FC Bayern München: Wie gefährlich sind die Aussagen von Uli Hoeneß über Harry Kane?
- Aktualisiert: 16.07.2023
- 14:25 Uhr
- ran.de
Uli Hoeneß hat in gewohnter Manier auf den Putz gehauen und den Transfer von Harry Kane zum FC Bayern München zu einer Frage der Zeit erklärt. Im Londoner Büro von Daniel Levy dürften die Äußerungen nicht gut ankommen. Was also bezweckt Hoeneß damit? Die Aussagen in der Analyse.
Vom Trainingslager des FC Bayern am Tegernsee berichten Chris Lugert und Stefan Kumberger
Am Samstagabend, im Stadion Birkenmoos in Rottach-Egern am Tegernsee, erwachte die Abteilung Attacke aus ihrem Dornröschenschlaf. Wie in besten Zeiten sendete Bayern Münchens Ehrenpräsident Uli Hoeneß Schockwellen durch das Land, die auch noch in London zu hören gewesen sein dürften.
Am Rande des Trainingslagers seines FCB äußerte sich Hoeneß über den Transferpoker um Harry Kane und hielt sich dabei alles andere als bedeckt. Vermied Trainer Thomas Tuchel noch diplomatisch jeden Kommentar und nahm den Namen des Kapitäns von Tottenham Hotspur nicht einmal in den Mund, ließ Hoeneß alle Zurückhaltung fallen.
"Er hat in allen Gesprächen ganz klar signalisiert, dass seine Entscheidung steht. Und wenn die bleibt, dann kriegen wir ihn", stellte Hoeneß klar und ließ eine Ansage im besten "Mia san Mia" folgen: "Dann wird Tottenham einknicken müssen."
Fall erledigt, Bayern holt Kane. So zumindest lassen sich die Aussagen von Hoeneß interpretieren. Allerdings gibt es da noch eine zweite Partei, die mitreden kann. Und das sind die Spurs mit ihrem berüchtigten Boss Daniel Levy.
Hoeneß balanciert zwischen Respekt und Selbstvertrauen
"Berüchtigt" deshalb, weil der Vorstandsboss des Londoner Klubs als zäher Knochen bekannt ist, der in Verhandlungen selbst gerne am Steuer sitzt, statt nur den Beifahrer zu geben. Aussagen wie jene von Hoeneß erscheinen da wenig hilfreich.
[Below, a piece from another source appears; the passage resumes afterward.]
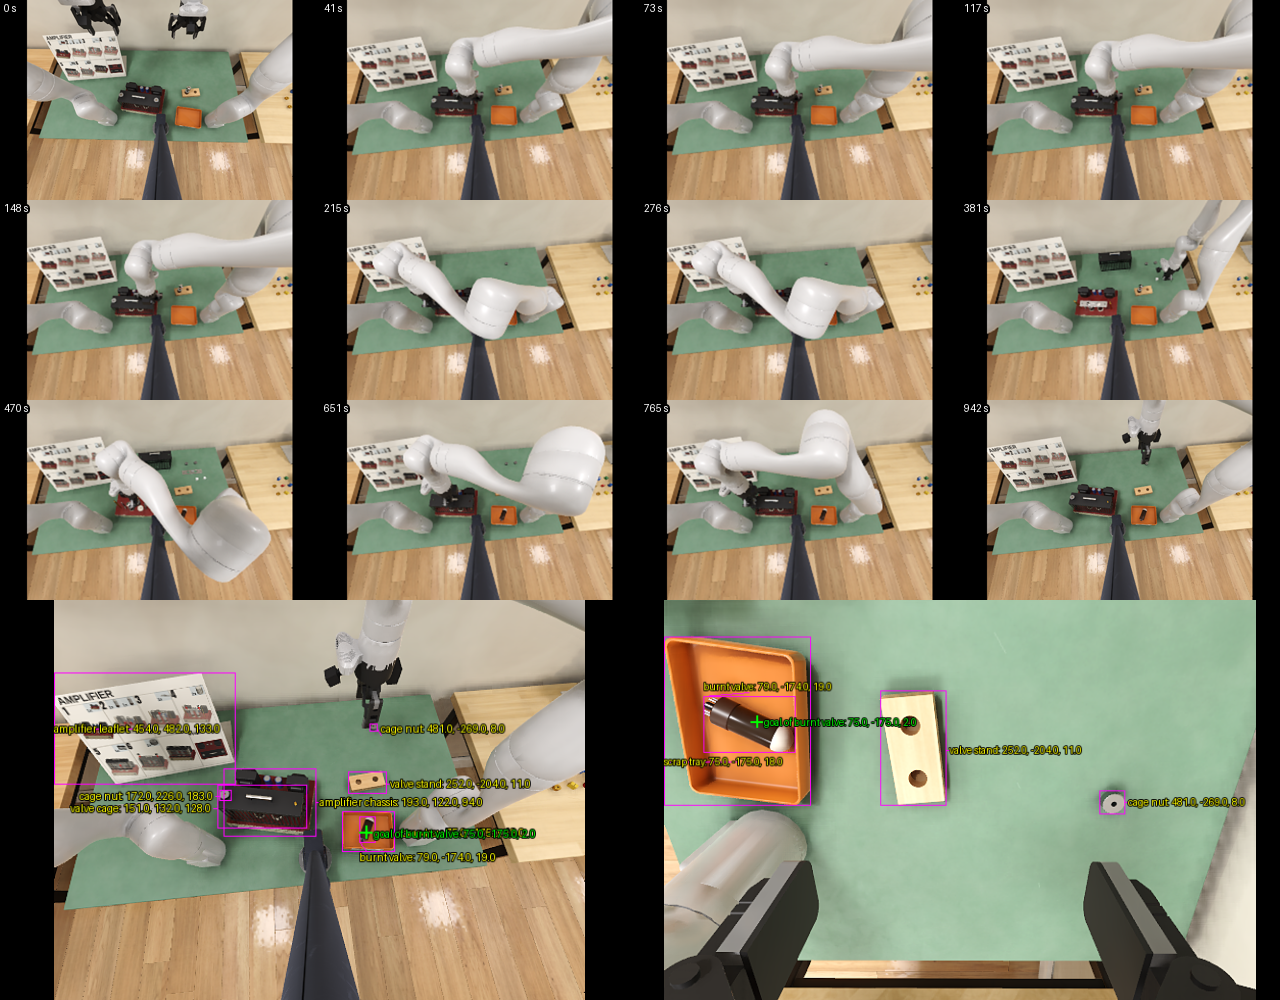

Für den früheren Bundesligaprofi und England-Experten Jan-Aage Fjörtoft stellen die Äußerungen des 71-Jährigen eine "Provokation" dar. Und laut "Sport1" sind die Aussagen auch intern bei den Bayern überhaupt nicht gut angekommen, sie wurden als "unglücklich und unnötig" eingestuft.
Doch Hoeneß ist nicht naiv, er weiß, mit wem er es da zu tun hat. Levy, sagte er, sei "clever. Wir müssen ihn erst mal so weit bringen, dass er eine Zahl nennt. Er spielt auf Zeit, ist ein ausgebuffter Profi. Ich schätze ihn sehr", so Hoeneß. Auf der anderen Seite seien aber auch die Bayern-Verantwortlichen "keine Leute, die das seit gestern machen", stellte er klar.
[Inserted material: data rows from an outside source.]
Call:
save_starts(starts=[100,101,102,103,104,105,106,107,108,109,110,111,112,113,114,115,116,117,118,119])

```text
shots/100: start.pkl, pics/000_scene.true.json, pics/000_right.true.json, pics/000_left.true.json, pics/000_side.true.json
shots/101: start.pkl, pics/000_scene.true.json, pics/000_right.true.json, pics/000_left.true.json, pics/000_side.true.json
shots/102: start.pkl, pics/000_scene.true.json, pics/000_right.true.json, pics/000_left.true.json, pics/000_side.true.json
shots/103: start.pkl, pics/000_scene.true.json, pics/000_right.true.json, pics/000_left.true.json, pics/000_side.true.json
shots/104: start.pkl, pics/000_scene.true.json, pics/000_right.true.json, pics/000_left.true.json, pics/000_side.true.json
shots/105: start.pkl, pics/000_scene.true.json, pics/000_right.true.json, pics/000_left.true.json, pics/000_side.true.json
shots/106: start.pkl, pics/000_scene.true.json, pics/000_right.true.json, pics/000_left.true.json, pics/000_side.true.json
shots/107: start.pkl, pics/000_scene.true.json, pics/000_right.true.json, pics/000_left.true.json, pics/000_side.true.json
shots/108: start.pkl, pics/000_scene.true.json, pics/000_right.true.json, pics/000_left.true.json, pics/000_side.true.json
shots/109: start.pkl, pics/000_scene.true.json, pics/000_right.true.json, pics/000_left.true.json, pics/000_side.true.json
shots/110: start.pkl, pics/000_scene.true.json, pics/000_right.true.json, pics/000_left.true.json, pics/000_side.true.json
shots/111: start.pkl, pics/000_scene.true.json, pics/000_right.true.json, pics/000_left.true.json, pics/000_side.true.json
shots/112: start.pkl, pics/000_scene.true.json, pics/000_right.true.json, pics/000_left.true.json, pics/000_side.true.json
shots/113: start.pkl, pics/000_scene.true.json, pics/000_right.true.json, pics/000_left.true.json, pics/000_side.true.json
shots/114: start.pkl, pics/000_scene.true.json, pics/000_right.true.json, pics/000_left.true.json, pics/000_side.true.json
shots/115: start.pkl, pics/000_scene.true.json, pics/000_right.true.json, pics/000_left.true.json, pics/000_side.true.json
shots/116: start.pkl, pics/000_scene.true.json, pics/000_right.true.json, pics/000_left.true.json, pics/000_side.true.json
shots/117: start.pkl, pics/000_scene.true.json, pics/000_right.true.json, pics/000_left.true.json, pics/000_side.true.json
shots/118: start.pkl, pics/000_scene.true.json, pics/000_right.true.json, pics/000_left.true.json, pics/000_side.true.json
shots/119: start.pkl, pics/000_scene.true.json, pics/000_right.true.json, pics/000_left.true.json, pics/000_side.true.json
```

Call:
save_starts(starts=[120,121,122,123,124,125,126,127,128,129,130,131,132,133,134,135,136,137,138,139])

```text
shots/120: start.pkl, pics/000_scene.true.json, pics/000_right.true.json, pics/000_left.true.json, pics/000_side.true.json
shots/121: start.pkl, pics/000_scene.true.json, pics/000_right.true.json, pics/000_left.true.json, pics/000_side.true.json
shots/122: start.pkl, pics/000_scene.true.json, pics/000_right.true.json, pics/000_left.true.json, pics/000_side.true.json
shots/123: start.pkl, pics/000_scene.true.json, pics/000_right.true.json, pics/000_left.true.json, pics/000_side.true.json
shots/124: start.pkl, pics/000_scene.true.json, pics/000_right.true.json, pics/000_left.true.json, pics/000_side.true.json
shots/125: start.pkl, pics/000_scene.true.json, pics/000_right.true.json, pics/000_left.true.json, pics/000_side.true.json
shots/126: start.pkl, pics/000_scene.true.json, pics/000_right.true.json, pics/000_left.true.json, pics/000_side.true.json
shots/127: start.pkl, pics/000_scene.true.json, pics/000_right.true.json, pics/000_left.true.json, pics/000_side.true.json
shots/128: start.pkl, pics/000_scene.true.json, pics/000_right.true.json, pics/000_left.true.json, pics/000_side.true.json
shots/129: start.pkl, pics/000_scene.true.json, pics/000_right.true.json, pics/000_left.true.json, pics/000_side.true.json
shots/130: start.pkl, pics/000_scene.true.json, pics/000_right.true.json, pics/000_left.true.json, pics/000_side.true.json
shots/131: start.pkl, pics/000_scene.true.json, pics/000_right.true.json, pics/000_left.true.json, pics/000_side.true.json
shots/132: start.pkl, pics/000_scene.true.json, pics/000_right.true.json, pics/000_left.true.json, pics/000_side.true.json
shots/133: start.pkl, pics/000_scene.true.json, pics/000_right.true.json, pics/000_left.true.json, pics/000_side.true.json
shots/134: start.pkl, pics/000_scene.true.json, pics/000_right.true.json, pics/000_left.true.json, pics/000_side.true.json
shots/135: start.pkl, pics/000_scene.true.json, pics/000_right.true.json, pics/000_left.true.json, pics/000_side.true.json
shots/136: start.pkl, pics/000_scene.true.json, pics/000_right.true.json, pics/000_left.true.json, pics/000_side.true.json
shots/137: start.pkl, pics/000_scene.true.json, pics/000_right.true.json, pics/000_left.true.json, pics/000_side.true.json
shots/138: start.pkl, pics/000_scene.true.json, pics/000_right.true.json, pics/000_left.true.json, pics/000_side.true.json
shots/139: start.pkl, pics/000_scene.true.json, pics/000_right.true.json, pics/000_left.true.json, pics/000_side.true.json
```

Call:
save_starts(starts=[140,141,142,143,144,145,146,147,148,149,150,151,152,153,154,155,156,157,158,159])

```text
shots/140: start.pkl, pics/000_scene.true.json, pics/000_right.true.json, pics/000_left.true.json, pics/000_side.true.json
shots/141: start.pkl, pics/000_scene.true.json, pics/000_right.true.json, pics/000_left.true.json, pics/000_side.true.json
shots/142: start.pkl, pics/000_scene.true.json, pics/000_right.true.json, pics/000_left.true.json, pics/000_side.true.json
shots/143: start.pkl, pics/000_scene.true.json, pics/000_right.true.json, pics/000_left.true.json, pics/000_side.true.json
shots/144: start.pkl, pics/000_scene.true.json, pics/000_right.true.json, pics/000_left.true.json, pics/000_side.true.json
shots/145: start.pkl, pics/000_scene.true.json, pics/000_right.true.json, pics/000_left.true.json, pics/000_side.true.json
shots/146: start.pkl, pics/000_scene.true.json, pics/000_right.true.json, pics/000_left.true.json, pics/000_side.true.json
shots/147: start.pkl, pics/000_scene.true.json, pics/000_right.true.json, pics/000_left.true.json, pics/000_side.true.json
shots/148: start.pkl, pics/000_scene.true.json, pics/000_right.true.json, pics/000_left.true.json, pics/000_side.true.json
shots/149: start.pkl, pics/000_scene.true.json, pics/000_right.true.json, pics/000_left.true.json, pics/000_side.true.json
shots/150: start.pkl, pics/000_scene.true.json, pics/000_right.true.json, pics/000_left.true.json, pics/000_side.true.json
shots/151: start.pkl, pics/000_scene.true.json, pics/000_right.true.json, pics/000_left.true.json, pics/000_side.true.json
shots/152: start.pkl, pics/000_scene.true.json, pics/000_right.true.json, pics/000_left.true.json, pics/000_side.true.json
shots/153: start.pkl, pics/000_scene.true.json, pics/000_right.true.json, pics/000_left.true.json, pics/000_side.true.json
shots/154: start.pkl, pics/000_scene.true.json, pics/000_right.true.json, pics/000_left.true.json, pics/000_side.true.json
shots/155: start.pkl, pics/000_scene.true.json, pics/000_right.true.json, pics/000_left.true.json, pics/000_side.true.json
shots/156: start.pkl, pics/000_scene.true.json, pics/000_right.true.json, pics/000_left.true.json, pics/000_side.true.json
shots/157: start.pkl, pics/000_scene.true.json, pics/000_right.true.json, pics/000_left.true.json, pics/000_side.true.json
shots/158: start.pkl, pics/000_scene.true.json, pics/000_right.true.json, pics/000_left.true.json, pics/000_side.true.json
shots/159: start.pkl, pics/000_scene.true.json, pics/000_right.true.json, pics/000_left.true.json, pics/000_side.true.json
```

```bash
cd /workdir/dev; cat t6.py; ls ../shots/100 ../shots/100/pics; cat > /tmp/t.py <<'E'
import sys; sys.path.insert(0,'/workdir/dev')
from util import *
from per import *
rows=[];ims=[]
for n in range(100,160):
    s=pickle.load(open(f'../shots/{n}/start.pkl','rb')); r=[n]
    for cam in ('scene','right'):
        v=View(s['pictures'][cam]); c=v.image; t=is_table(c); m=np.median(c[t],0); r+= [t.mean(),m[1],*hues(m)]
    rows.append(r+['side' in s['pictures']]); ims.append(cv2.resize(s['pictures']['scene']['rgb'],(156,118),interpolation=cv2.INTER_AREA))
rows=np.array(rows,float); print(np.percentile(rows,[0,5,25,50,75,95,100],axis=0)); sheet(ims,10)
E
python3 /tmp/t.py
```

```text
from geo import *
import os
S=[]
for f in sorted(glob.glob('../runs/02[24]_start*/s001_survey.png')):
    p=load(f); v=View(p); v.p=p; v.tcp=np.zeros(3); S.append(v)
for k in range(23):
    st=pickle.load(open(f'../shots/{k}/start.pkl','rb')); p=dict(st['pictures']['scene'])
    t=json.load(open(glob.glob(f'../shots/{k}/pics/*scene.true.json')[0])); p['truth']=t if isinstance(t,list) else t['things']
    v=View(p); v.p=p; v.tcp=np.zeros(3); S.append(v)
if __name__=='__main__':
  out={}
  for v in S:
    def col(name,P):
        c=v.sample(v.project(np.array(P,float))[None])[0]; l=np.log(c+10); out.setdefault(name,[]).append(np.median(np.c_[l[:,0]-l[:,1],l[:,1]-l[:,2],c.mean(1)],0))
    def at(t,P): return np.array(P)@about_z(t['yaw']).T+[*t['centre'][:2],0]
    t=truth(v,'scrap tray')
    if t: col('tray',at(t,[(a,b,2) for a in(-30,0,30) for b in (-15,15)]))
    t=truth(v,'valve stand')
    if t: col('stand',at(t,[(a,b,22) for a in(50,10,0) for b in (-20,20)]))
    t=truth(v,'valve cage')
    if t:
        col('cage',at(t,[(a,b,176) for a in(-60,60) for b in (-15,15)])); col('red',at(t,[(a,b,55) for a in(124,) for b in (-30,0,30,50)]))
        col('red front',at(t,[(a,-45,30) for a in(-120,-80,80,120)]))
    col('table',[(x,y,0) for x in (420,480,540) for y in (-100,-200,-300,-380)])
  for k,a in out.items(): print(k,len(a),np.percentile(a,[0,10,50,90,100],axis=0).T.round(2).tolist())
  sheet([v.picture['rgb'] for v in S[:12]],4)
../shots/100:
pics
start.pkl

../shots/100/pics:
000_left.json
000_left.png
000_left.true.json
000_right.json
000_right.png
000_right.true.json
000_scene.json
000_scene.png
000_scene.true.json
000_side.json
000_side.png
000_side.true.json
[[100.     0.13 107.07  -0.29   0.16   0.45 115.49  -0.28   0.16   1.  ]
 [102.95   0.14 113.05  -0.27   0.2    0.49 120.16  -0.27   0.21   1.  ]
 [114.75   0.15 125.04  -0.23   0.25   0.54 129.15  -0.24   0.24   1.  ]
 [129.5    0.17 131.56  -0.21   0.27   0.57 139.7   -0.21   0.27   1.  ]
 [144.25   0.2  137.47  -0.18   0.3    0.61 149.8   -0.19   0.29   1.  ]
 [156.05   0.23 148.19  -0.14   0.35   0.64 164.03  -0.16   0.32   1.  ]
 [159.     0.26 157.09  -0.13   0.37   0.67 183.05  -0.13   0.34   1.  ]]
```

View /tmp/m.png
Übersetzt heißt das: Die Bayern respektieren die Spurs, aber wollen selbst klarmachen, dass ihr Klub eine Liga höher spielt. Wenn der deutsche Rekordmeister jemanden wirklich will, dann bekommen sie ihn auch. Tottenham Hotspur, so die Botschaft, ist dabei keine Konkurrenz.
So erinnerte Hoeneß sicherlich nicht zufällig daran, was Bayern Kane bieten kann - und die Spurs eben nicht. Der bald 30-Jährige "möchte international spielen", macht Hoeneß deutlich: "Tottenham ist da nicht tätig in der kommenden Saison - im Gegensatz zu unserem Klub." Und weiter: "Er hat jetzt noch mal die Möglichkeit, zu einem Topklub in Europa zu kommen."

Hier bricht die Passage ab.